Referring disparagingly to Hirshfield as the “Master of Two Left Feet,” critic Peyton Boswell pegged him as a clumsy incompetent. “Aside from being in fairly bad taste, crudely drawn, harsh in color and static in design, [the paintings] have yet another defect in common,” he wrote in Art Digest, describing Hirshfield’s twisted perspective, “they are all left-footed.” Already dissatisfied with Barr’s administrative and fundraising skills, MoMa’s president used the exhibition as proof of Barr’s poor leadership and fired him.
The fade into obscurity
When Hirshfield died of a heart attack in 1946 at age 74, Janis (who didn’t open his own gallery until two years later) urged Guggenheim to mount a memorial show at her New York gallery, Art of This Century.
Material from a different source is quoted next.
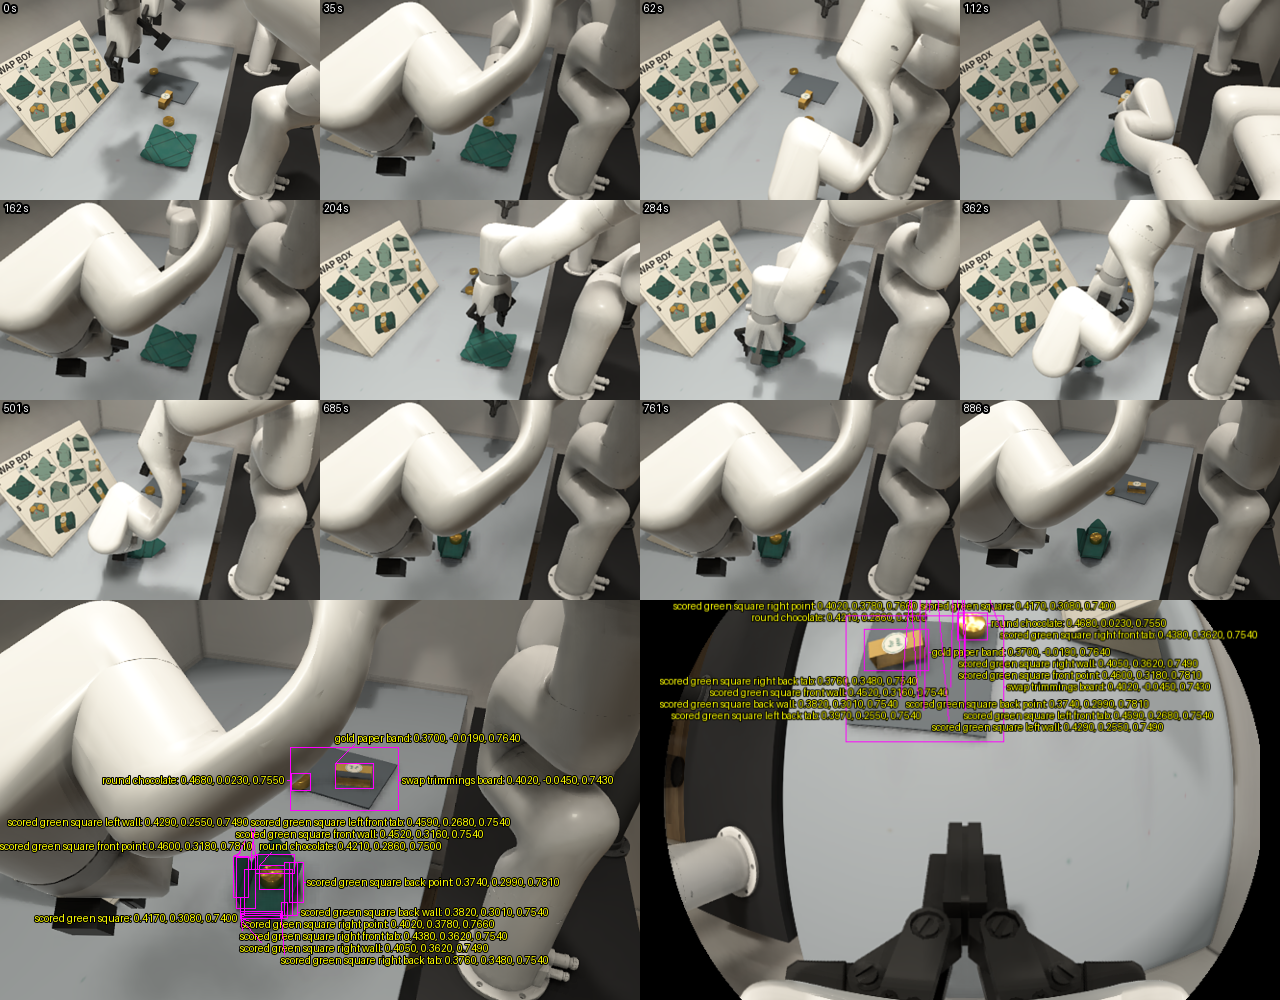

The exhibition opened in 1947 immediately following a Jackson Pollock show and displayed works Hirshfield had painted in the three years after his MoMA solo exhibition. “Hirshfield has made a new world; a bold, revolutionary, colorful world of unsophisticated perspective and curiously shaped inhabitants,” wrote a Town and Country art critic, reviewing the show. “That he did it by accident while believing he was accurately representing our own reality is of no importance. He did it.”
During his brief artistic career Hirshfield had 15 exhibitions, including four solo shows, most arranged through Janis. After his death, his popularity declined. He’s been sparsely shown since, his works shuttered in storerooms and private collections, but museums are again shuffling toward the Master of the Two Left Feet.